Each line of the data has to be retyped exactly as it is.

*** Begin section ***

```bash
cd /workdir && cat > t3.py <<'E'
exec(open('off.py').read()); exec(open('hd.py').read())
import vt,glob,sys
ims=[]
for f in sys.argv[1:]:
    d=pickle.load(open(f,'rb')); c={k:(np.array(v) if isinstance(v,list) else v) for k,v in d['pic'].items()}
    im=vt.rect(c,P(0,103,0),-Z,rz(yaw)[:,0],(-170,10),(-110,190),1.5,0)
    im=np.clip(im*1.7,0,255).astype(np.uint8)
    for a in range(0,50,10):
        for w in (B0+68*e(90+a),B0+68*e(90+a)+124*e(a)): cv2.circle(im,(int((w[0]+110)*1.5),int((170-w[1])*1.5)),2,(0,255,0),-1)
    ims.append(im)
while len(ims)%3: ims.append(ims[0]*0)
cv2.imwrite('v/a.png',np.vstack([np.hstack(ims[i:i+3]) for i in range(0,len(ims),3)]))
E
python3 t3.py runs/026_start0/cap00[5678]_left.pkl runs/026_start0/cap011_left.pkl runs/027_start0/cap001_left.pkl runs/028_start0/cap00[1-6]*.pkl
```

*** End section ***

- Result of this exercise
```bash
cd /workdir && cat > t3.py <<'E'
exec(open('off.py').read()); exec(open('hd.py').read())
import vt,glob,sys
ims=[]
for f in sys.argv[1:]:
    d=pickle.load(open(f,'rb')); c={k:(np.array(v) if isinstance(v,list) else v) for k,v in d['pic'].items()}
    im=vt.rect(c,P(0,103,0),-Z,rz(yaw)[:,0],(-170,10),(-110,190),1.5,0)
    im=np.clip(im*1.7,0,255).astype(np.uint8)
    for a in range(0,50,10):
        for w in (B0+68*e(90+a),B0+68*e(90+a)+124*e(a)): cv2.circle(im,(int((w[0]+110)*1.5),int((170-w[1])*1.5)),2,(0,255,0),-1)
    ims.append(im)
while len(ims)%3: ims.append(ims[0]*0)
cv2.imwrite('v/a.png',np.vstack([np.hstack(ims[i:i+3]) for i in range(0,len(ims),3)]))
E
python3 t3.py runs/026_start0/cap00[5678]_left.pkl runs/026_start0/cap011_left.pkl runs/027_start0/cap001_left.pkl runs/028_start0/cap00[1-6]*.pkl
```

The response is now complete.